As I see it, the problem with the justice ministers is exactly the same as that pervading the government as a whole, they simply do not understand the lives of real people.  This was best expressed by the outspoken Tory MP, Nadine Dorries, who said of David Cameron and George Osborne:

‘The problem is policy is being run by two public school boys who don’t know what it’s like to go to the supermarket and have to put things back on the shelves because they can’t afford it for their children’s lunchboxes.  What’s worse, they don’t care either.’

It’s fair to say that I don’t know much about how it feels to get so hopelessly in debt you can’t see a way out and fear you will lose your home; nor how it feels to be told you have to go back to work even though you have been too sick even to walk to the shops for months.

And I have no idea what it feels like to find the very people you assume are there to help you – doctors or the police – instead inflict harm, either deliberately or through negligence.  I have no idea what it feels like to watch someone you love undergo enormous suffering as they die of mesothelioma caused by a careless employer.

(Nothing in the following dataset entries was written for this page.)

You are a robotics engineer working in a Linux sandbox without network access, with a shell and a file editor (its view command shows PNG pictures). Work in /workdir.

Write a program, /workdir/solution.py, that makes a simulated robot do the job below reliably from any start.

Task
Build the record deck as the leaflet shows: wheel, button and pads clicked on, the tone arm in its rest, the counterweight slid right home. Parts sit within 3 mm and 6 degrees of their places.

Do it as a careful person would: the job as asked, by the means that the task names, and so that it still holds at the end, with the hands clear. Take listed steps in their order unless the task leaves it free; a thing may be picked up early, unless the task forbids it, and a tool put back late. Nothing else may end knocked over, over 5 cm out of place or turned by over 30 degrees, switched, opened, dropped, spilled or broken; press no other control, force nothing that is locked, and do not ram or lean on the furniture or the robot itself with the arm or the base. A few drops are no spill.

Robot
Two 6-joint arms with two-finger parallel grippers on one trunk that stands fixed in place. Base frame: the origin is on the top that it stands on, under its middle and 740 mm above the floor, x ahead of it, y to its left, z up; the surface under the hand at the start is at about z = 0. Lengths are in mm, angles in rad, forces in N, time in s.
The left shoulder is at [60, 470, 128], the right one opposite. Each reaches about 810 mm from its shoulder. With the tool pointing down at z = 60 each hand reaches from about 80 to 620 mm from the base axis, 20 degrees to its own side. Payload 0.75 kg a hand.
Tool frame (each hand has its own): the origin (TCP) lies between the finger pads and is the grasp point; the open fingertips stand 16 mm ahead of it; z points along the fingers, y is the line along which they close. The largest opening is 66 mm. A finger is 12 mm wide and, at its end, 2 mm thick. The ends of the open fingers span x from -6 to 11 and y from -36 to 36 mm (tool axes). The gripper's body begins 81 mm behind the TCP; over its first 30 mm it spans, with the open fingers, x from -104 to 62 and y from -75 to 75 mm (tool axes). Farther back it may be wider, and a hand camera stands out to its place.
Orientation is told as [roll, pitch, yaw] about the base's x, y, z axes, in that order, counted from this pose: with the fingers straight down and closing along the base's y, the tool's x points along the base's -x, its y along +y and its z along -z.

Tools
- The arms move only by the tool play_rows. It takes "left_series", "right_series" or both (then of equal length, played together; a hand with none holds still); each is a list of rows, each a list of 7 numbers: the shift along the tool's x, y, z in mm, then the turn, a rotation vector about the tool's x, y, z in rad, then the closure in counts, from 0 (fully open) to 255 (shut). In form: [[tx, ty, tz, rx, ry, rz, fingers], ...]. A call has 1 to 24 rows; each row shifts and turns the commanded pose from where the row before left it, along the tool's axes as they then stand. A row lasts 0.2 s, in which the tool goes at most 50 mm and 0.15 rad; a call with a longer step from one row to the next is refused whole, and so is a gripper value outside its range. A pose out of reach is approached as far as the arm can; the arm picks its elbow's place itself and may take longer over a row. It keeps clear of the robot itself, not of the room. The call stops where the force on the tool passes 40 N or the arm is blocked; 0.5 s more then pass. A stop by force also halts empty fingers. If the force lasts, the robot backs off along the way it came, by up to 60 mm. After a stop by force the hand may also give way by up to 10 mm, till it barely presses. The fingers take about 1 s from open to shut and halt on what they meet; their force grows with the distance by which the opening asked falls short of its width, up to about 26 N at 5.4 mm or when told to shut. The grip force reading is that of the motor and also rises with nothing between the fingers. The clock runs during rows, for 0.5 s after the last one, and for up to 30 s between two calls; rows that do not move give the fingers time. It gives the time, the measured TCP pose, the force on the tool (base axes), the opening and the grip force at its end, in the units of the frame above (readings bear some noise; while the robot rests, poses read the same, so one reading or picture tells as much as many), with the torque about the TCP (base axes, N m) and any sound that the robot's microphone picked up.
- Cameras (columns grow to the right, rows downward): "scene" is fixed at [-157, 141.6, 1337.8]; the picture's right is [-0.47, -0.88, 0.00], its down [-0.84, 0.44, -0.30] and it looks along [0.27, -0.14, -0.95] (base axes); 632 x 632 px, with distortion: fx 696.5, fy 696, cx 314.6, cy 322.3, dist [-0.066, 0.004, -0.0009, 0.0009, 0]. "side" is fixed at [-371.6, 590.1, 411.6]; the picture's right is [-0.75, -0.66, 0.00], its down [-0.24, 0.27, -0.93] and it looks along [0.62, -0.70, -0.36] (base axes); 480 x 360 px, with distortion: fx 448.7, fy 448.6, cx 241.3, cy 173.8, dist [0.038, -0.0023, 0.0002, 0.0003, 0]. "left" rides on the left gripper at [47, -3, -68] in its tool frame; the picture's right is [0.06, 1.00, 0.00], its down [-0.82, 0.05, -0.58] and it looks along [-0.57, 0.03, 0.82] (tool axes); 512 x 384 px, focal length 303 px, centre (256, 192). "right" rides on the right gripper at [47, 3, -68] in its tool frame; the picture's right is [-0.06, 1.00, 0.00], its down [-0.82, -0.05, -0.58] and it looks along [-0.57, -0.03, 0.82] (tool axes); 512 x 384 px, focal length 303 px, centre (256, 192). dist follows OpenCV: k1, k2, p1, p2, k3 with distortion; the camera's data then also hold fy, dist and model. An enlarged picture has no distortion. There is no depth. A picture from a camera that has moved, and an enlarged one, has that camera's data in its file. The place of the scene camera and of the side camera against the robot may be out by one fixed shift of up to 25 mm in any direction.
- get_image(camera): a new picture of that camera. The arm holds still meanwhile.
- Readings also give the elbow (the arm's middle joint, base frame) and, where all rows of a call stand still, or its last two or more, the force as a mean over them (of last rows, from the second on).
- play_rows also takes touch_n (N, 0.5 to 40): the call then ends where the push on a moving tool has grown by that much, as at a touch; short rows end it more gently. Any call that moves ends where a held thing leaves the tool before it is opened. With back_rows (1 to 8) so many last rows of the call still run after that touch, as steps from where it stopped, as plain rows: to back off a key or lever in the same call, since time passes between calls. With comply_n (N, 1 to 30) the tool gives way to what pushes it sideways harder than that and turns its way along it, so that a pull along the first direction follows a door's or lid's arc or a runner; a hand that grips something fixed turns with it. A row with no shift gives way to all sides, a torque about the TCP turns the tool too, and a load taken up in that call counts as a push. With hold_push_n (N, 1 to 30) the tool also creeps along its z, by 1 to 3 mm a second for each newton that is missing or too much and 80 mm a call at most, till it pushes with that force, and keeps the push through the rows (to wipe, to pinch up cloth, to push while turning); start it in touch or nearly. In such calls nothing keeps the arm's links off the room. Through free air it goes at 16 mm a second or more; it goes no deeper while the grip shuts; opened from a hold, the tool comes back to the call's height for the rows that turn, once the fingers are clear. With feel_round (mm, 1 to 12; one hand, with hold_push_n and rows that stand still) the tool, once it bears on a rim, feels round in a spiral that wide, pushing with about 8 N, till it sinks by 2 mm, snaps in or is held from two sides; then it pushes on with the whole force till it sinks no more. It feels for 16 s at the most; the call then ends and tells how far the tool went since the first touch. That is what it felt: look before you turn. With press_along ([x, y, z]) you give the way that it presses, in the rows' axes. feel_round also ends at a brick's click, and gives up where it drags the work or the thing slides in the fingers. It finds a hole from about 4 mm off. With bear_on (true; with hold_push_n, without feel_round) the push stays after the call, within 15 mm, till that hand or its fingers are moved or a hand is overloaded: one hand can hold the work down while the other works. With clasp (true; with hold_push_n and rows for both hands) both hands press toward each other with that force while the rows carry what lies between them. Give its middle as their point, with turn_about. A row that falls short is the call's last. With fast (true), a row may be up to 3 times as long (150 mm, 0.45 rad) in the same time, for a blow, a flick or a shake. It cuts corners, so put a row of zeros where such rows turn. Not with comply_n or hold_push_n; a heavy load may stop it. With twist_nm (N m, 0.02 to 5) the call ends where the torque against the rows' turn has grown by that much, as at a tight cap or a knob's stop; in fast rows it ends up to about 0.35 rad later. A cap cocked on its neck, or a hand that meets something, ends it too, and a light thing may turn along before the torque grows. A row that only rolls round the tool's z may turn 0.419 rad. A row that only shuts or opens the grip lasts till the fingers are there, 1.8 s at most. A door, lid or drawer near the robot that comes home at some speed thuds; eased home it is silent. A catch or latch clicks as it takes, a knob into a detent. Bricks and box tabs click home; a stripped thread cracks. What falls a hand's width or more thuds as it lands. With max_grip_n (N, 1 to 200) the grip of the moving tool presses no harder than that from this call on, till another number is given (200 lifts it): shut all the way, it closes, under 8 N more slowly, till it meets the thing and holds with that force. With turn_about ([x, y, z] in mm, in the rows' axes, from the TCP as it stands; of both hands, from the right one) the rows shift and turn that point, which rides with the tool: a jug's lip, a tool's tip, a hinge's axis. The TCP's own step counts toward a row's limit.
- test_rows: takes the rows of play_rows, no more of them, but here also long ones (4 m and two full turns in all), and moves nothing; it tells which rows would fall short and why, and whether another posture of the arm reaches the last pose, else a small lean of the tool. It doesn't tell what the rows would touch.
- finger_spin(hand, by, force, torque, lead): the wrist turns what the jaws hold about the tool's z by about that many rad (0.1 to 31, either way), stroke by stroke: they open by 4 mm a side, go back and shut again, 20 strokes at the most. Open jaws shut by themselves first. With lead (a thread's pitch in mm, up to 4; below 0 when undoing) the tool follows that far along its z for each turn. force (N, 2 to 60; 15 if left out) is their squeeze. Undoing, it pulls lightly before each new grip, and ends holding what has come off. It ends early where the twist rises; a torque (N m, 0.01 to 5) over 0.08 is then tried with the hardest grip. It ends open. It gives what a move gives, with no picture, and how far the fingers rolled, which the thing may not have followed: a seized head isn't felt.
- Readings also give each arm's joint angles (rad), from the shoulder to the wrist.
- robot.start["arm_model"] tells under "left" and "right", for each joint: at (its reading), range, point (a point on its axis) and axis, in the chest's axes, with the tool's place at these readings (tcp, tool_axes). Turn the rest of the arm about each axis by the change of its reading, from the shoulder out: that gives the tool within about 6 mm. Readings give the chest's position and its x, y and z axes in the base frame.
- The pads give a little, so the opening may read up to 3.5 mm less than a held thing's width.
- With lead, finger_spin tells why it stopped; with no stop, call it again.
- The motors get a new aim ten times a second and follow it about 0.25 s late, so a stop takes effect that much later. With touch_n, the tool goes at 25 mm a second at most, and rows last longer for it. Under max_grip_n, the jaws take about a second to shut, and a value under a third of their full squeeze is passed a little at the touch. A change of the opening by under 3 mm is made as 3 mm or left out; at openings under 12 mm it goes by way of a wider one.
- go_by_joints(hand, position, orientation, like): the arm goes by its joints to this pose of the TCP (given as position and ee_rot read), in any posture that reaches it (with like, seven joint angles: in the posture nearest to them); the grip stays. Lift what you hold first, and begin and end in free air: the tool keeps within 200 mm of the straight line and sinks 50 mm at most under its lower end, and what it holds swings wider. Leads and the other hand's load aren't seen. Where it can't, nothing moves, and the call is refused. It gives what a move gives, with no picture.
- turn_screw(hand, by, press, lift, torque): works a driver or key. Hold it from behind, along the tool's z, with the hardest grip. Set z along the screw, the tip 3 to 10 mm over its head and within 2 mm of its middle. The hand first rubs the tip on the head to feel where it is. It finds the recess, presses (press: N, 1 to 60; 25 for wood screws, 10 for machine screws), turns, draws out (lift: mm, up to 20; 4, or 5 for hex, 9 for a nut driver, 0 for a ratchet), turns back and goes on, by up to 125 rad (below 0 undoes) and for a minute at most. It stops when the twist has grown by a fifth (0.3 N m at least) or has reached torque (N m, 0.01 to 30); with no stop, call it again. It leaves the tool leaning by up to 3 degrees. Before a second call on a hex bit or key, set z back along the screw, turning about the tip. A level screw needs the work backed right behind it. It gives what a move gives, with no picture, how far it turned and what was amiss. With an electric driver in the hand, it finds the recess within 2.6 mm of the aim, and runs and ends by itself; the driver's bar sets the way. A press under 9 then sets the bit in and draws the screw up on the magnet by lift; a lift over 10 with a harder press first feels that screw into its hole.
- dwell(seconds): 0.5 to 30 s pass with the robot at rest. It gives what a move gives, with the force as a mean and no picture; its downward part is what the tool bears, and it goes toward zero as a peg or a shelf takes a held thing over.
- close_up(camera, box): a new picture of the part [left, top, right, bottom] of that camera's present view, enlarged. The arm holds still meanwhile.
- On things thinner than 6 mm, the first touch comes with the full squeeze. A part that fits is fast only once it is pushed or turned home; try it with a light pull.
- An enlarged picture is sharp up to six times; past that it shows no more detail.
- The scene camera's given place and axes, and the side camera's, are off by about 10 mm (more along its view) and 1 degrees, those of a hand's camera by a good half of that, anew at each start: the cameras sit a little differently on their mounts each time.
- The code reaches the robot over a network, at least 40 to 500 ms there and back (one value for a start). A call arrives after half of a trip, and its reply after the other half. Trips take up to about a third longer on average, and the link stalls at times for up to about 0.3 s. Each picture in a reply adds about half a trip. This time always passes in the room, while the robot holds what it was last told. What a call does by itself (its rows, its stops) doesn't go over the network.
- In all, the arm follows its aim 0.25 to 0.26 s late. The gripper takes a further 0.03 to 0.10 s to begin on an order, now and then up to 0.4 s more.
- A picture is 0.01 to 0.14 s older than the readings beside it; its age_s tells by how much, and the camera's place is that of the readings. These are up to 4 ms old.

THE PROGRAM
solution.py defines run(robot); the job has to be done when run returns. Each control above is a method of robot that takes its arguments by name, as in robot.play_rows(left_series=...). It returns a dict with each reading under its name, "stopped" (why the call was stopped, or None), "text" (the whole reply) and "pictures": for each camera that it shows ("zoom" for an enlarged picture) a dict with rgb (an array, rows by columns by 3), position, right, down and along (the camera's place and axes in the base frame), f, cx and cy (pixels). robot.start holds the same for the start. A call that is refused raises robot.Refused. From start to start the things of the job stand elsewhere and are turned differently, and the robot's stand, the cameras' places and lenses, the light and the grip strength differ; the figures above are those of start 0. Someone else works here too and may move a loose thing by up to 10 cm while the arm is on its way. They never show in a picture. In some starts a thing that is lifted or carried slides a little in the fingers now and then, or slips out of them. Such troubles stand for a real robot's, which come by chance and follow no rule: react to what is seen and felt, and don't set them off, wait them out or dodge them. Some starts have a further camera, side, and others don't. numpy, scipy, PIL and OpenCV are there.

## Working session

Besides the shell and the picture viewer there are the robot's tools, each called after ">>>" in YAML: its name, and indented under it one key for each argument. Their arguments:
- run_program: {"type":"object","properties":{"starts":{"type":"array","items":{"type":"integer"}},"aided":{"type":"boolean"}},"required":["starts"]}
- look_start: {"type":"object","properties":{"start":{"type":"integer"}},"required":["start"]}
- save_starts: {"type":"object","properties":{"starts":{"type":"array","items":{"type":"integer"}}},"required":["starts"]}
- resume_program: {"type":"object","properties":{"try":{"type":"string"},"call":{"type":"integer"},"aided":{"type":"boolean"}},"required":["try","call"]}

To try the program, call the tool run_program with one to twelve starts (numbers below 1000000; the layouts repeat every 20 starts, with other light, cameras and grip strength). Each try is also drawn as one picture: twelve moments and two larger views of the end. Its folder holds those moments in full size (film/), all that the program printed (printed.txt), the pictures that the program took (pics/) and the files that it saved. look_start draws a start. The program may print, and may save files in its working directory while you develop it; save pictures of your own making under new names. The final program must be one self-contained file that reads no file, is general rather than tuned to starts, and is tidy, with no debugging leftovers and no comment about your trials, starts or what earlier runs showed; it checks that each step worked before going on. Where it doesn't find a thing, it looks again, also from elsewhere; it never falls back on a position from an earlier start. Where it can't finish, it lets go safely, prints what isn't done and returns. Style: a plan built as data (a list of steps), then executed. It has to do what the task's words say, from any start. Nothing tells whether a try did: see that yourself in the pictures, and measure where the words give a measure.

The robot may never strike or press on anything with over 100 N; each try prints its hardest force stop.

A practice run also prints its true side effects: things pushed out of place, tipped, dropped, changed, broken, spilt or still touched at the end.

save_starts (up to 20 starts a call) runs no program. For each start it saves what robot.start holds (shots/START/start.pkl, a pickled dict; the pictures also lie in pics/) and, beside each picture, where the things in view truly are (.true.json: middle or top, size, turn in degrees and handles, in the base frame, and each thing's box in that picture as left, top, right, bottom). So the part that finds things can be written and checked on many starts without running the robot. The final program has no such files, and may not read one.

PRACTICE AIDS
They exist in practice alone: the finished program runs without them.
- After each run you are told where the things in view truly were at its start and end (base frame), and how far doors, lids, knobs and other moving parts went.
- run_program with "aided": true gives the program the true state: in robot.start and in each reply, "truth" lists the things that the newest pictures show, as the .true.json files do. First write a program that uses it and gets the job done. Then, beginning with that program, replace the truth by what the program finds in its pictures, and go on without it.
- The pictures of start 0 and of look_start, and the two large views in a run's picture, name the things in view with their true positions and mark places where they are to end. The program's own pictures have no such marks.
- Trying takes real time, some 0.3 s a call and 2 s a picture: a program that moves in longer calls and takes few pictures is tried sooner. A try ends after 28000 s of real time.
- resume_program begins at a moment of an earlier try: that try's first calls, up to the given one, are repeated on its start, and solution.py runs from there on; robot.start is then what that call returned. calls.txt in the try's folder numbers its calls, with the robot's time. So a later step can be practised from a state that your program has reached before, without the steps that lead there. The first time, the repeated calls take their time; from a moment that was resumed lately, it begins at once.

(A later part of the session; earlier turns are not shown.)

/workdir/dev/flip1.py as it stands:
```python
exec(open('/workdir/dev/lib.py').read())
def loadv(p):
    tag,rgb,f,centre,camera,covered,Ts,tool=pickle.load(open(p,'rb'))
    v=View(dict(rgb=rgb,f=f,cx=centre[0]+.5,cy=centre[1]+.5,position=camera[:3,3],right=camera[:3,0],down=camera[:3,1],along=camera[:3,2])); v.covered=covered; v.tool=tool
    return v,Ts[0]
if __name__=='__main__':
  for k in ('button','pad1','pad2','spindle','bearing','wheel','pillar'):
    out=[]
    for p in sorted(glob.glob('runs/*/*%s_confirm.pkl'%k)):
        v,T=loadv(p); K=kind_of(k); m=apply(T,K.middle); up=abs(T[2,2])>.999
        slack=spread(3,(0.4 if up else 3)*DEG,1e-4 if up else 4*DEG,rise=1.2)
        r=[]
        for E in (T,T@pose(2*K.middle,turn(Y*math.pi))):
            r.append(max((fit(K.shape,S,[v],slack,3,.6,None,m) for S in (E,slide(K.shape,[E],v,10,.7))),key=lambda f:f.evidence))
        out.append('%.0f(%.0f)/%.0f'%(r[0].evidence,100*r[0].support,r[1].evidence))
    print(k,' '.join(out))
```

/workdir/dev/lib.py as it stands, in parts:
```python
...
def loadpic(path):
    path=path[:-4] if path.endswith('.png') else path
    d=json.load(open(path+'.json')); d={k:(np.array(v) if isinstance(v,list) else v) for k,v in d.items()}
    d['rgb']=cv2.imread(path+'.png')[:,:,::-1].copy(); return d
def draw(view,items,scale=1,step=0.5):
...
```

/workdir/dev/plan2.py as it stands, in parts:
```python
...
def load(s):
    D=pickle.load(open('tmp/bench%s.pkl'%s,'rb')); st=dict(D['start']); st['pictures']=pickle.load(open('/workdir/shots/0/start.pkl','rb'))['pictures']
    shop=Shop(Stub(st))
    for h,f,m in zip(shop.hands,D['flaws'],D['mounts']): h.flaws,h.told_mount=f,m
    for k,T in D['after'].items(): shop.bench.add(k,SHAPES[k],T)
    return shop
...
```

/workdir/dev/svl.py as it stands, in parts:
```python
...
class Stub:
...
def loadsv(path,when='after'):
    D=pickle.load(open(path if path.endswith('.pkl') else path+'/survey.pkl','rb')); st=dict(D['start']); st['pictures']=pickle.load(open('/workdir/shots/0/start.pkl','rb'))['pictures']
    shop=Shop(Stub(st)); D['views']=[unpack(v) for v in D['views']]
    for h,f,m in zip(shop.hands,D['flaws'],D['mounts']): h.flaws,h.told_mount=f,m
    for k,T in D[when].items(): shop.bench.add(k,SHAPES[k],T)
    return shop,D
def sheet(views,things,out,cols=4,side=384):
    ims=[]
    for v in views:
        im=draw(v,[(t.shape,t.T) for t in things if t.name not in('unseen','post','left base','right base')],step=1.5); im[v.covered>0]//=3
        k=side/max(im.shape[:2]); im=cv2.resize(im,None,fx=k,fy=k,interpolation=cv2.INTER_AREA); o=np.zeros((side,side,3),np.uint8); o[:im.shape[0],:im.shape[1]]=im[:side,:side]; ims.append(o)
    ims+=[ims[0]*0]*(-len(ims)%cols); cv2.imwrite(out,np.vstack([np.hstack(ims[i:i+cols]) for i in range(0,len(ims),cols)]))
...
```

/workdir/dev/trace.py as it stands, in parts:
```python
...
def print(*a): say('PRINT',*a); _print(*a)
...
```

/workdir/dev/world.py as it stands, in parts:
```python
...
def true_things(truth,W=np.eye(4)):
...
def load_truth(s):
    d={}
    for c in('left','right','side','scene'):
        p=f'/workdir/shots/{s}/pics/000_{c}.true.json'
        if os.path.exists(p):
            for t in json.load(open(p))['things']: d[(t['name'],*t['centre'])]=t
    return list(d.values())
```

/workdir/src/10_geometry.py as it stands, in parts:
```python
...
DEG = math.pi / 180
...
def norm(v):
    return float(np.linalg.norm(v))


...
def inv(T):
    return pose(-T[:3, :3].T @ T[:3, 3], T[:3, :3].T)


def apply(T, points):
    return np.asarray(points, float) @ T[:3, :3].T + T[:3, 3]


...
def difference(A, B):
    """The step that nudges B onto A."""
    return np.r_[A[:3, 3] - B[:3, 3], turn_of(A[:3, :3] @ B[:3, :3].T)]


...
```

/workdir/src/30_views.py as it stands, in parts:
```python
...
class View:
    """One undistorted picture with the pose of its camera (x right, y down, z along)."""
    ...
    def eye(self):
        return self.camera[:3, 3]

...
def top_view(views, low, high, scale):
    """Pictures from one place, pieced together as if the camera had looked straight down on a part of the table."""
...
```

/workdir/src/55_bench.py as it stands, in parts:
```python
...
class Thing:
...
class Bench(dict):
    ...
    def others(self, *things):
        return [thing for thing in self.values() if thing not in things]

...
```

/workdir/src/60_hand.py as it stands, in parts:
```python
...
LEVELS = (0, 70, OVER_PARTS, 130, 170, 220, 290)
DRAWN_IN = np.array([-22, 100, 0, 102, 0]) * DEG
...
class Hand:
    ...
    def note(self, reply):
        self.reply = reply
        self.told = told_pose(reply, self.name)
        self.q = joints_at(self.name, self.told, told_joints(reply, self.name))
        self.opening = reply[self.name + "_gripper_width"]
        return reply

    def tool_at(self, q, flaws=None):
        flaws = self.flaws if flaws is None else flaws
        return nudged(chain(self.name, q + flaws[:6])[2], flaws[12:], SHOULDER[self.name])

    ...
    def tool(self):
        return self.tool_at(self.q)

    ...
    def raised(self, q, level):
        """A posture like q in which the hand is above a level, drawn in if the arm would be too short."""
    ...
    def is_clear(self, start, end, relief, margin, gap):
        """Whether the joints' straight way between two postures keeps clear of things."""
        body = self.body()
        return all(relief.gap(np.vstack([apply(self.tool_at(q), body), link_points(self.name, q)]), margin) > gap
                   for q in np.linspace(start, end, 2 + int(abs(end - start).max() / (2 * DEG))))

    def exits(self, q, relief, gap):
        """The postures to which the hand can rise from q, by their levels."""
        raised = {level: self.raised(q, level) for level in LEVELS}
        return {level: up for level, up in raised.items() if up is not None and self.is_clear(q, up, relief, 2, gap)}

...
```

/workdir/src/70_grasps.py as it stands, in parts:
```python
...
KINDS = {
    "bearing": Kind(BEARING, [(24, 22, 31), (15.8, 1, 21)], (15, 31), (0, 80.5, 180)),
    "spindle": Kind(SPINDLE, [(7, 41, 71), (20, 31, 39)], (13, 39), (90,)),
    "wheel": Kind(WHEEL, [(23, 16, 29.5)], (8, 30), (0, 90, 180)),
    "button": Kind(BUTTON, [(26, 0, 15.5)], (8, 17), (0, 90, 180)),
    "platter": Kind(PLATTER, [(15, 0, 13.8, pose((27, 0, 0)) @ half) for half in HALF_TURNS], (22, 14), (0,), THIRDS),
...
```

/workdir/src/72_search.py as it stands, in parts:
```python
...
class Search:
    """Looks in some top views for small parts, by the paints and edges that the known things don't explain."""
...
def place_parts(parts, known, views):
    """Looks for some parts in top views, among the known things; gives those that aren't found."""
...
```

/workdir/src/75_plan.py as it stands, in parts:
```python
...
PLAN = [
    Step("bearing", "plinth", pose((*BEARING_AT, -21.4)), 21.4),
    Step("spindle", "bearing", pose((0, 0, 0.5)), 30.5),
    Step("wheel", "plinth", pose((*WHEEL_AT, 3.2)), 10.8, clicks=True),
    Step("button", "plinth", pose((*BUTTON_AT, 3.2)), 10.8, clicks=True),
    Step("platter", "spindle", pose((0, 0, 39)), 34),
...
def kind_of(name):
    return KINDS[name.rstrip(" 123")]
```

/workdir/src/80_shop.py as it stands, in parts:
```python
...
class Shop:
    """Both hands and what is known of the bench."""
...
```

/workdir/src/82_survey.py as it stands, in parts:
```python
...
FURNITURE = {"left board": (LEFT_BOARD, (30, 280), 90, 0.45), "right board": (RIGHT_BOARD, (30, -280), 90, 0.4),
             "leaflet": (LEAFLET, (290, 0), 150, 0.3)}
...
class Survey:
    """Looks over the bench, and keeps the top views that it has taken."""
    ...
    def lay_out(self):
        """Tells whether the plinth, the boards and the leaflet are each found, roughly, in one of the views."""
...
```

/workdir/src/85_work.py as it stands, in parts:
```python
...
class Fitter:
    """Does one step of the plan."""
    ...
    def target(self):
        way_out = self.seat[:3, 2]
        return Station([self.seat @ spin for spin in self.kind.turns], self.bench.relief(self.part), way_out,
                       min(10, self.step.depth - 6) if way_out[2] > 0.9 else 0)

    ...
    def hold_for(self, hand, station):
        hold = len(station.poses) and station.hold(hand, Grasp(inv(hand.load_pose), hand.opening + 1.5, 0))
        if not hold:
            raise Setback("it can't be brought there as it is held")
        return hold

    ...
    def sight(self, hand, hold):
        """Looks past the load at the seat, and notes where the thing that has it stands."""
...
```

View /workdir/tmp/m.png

I don’t know what it’s like trying to escape an abusive relationship, or fight a vicious divorce against a wealthy partner, or flee a murderous regime only to find my safe haven wants to send me back, or suffer at the hands of a rich, powerful and unscrupulous multinational that is exploiting my country.

But I realise how lucky I am and I realise it is the duty of a civilised society to help and protect the most vulnerable.  As Lorna Reid, welfare benefits adviser at  Islington law centre put it:

‘Supporters of LASPO may prefer to airbrush our clients’ reality out of their landscape, but that doesn’t make them disappear’.